Елена Михайловна занималась с другим учеником, а я, сидя в передней, ждал своей очереди.
На круглом столике стоял аквариум, там среди водорослей, красивых камешков и раковин, веером распустив плавники, скользили золотые рыбки и, забавно шлепая губами, выплевывали пузырьки воздуха. Сам не пойму отчего, я решил: они так беспокойно снуют по аквариуму, потому что их мучит голод. Тотчас достав из кармана завернутый в газету бутерброд – черный хлеб с сыром, я раскрошил его помельче и высыпал крошки в аквариум. Поначалу рыбки перепугались и попрятались за камешками и раковинами, затем, как бы угадав истинные мои намерения, покинули укрытия и жадно накинулись на угощение.
Ах, какой красивый, сверкающий вихрь завертелся за стеклом! Аквариум кипел и волновался, точно маленький океан. Рыбки неистово метались, кружились, плясали. Потом вихрь постепенно утихомирился. И вот в аквариуме снова тихая заводь. Рыбки со вздутыми золотыми брюшками степенно плавали среди камешков и, друг за дружкой подплывая к стеклянной стенке, покачивались передо мной и тихонько поводили хвостами, как бы отвешивая благодарственные поклоны. Но тут одна из них, самая большая, перевернулась брюхом кверху и поплыла на спине. Я не поверил своим глазам. Другие рыбки, словно боясь отстать от нее, проделали то же самое. Вскоре все они плавали на спине, нервно хлопая жабрами... Я сунул руку в аквариум и попробовал перевернуть рыбок. Не тут-то было, они со зловещим упрямством опрокидывались на спину. Испугавшись, я быстро выдернул руку из воды. Мне стало ясно: беда непоправима! Минуту-другую спустя в аквариуме не осталось ни малейших признаков жизни. Отравленные золотые рыбки, бездыханные, колыхались на поверхности воды. Я содрогнулся от ужаса, подхватил футляр со скрипкой и приготовился к бегству... Но вдруг распахнулась дверь, и из соседней комнаты показалась Елена Михайловна, она провожала ученика, давая ему на ходу последние наставления.
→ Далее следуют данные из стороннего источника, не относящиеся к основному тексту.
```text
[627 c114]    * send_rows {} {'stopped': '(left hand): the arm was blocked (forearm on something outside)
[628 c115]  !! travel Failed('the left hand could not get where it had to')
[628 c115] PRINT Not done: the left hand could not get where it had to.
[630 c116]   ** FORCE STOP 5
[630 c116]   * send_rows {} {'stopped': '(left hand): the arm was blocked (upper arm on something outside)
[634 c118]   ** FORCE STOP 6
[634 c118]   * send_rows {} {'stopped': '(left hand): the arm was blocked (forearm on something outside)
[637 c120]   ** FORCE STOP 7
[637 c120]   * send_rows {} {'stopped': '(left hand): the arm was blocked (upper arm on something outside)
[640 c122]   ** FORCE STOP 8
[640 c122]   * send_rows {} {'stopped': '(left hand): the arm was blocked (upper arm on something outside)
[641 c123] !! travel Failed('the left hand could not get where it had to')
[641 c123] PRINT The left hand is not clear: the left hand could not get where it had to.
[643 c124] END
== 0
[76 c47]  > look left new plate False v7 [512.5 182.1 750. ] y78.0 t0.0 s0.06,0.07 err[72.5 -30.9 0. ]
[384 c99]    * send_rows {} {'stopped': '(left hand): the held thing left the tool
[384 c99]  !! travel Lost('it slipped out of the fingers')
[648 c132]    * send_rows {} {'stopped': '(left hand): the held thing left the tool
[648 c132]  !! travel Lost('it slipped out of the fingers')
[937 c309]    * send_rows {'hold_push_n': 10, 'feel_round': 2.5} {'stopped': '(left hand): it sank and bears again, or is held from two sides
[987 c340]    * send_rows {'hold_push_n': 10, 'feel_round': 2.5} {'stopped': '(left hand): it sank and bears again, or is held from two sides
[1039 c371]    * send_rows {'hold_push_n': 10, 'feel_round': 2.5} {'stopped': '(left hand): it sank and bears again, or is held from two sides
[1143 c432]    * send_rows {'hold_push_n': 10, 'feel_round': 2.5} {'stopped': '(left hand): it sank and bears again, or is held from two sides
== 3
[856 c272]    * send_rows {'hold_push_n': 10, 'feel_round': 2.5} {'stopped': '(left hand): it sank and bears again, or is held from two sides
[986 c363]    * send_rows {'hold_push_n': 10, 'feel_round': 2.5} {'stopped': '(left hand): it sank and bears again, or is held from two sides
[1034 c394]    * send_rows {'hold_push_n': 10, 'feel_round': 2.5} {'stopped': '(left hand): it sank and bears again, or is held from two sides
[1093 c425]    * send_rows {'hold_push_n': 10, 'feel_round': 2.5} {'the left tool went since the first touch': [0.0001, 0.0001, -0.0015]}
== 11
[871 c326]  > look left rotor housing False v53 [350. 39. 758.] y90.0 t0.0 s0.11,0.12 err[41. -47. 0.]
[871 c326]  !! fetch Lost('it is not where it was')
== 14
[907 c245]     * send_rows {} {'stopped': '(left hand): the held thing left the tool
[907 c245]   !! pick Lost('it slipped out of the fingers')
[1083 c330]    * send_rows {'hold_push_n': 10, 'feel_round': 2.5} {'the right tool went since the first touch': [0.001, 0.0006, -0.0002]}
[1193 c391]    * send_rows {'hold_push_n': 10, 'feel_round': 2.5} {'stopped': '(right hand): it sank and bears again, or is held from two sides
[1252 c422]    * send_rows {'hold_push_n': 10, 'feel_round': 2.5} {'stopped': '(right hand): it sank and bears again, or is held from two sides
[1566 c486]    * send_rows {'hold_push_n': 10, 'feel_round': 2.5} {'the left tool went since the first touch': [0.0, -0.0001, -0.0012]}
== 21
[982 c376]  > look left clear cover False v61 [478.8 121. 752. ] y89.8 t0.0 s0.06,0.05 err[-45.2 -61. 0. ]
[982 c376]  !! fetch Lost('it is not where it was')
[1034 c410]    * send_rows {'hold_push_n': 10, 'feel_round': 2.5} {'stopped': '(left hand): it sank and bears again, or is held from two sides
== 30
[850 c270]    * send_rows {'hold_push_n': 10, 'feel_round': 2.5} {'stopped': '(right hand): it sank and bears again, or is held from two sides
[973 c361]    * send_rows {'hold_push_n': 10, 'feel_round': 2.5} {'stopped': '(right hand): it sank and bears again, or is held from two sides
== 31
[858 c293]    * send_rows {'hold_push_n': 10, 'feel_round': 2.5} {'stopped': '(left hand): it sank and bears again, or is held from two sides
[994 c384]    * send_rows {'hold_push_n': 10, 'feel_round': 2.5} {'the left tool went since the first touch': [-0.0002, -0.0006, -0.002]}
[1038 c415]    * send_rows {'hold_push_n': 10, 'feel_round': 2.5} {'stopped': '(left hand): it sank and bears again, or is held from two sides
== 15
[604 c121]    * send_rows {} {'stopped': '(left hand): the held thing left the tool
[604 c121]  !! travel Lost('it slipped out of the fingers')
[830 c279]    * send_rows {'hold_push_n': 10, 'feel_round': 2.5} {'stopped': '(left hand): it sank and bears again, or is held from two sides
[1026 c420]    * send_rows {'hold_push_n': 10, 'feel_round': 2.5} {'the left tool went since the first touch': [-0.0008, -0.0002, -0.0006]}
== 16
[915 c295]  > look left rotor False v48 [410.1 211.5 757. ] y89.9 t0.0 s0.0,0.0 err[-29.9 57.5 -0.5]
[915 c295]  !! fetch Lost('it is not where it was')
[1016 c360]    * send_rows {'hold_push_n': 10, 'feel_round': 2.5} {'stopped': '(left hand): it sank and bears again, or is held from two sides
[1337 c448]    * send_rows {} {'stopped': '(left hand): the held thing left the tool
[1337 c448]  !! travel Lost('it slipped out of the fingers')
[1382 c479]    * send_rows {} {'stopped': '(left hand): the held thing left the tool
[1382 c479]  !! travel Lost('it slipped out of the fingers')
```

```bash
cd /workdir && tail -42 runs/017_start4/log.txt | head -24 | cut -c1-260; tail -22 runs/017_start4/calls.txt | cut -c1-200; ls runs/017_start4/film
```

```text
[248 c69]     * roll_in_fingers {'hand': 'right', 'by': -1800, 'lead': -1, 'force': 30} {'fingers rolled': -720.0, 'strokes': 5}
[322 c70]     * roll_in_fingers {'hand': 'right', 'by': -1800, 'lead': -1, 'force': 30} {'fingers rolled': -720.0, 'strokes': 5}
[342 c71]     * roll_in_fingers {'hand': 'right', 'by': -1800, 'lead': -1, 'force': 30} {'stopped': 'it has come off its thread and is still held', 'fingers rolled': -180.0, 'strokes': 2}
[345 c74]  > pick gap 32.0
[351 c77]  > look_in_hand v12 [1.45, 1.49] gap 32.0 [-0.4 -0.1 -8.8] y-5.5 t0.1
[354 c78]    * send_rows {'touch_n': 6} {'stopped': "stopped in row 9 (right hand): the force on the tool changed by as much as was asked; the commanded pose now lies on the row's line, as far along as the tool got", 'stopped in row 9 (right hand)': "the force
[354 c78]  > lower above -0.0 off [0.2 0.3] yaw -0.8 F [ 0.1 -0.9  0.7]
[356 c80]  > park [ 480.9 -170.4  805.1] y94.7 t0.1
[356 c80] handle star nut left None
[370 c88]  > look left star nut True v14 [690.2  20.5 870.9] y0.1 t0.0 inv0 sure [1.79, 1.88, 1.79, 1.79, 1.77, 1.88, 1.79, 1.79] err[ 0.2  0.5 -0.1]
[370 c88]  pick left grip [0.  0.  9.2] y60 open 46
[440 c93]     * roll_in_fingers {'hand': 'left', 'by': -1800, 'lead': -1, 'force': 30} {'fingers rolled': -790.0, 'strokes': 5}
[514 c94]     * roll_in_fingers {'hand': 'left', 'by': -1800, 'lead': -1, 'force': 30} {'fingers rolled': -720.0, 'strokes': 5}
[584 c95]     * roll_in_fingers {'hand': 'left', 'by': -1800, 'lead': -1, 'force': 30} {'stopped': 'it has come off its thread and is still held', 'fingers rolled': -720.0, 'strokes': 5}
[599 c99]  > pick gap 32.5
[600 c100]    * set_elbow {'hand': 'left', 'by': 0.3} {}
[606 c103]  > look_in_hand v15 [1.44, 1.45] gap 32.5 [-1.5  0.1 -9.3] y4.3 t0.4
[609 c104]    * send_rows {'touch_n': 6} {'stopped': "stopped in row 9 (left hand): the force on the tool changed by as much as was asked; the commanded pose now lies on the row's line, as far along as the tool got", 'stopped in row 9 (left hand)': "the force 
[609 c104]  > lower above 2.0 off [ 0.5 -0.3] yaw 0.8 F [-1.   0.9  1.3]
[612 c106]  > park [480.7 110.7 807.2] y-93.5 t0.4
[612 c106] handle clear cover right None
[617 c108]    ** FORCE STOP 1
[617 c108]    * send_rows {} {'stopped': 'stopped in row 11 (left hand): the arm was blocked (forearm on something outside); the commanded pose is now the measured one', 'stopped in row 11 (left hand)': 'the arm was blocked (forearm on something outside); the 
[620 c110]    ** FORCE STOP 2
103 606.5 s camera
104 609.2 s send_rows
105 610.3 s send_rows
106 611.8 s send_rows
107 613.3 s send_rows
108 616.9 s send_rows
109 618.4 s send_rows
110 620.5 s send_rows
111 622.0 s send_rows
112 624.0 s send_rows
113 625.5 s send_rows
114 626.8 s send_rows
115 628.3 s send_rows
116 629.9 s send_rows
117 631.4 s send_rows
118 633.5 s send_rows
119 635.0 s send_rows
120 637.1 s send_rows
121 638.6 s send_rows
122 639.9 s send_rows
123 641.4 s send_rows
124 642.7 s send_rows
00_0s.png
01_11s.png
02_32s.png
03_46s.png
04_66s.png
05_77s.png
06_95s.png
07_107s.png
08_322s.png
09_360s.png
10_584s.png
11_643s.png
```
– Заходи, – сказала она мне, отпустив мальчишку. Я точно прирос к месту.
– Да заходи же! – повторила она и, положив мне руку на плечо, легонько подтолкнула к дверям.
Я стоял как вкопанный.
– Ты, может, урок не выучил? – строго спросила она и, не дождавшись ответа, проследила за моим оцепеневшим взглядом... Тут началось такое – никому, кроме ихтиологов, этого не понять. Елена Михайловна, словно подломленная, рухнула в кресло, губы ее посинели, голос дрожал:
– Ты что натворил, мерзкий мальчишка?!
– Я... Елена Михайловна... Я не нарочно... Просто покормил их черным хлебом с сыром...
Отравил! – вырвался у нее горестный стон. Она спрятала лицо в ладони и зарыдала, как мать, потерявшая свое единственное дитя. Помню, я, бормоча нелепые оправдания, пытался хоть как-то утешить учительницу. Все было напрасно... Она встала, подошла к аквариуму, достала одну рыбку, другую, третью... Целовала их и снова опускала в воду, ласково приговаривая:
– Ах, вы мои миленькие, золотые мои, ненаглядные... Убили вас, отравили!.. Потом повернулась ко мне. Я увидел искаженное страданием лицо, подбородок ее дрожал, из глаз текли слезы. Вдруг она с маху влепила мне пощечину, я едва устоял на ногах.
– Вон! Вон из моего дома, варвар! Чтоб ноги твоей здесь не было! Убирайся! Я проглотил и пощечину и комом подступившие к горлу слезы, подхватил скрипку под мышку и молча закрыл за собой дверь.
Подавленный, пристыженный, еле живой, шел я домой. У железнодорожного переезда Янгули и его братия играли в пожарных. Сердце влекло меня к ним. Да и домой пока возвращаться нельзя было. Подходя к ребятам, я еле ноги волочил, а вскоре и вовсе остановился, нагнулся и притворился, будто завязываю шнурок на ботинке.
– Эй, ты, Скрипка!
Узнав голос Янгули, я выпрямился и взглянул ему прямо в глаза.
– Чего надо? – спросил я.
– Иди-ка сюда. – Он поманил меня пальцем.
– Если надо, – сказал я, – сам подойди.
Янгули с удивлением поглядел на свою братию – те были потрясены – и не торопясь пошел на меня.
– Ты что, не знаешь, кто я? – гордо спросил он.
– Ну, знаю, – ответил я.
– Если знаешь, почему не подходишь, когда я зову?
– А кто ты такой, чтоб звать меня? – презрительно осведомился я и – на всякий случай – положил скрипку на землю.
Янгули снова с удивлением глянул на ребят. Они, все до единого, бросив игру, обступили нас.
– Ну-ка, Янгули, покажи ему, кто ты есть! – крикнул один.
– Врежь ему, Янгули!
– Посмотрим сперва, что он за птица! – сказал Янгули и небрежно потрепал меня по щеке.
– Убери руку! – огрызнулся я, отпрянув в сторону.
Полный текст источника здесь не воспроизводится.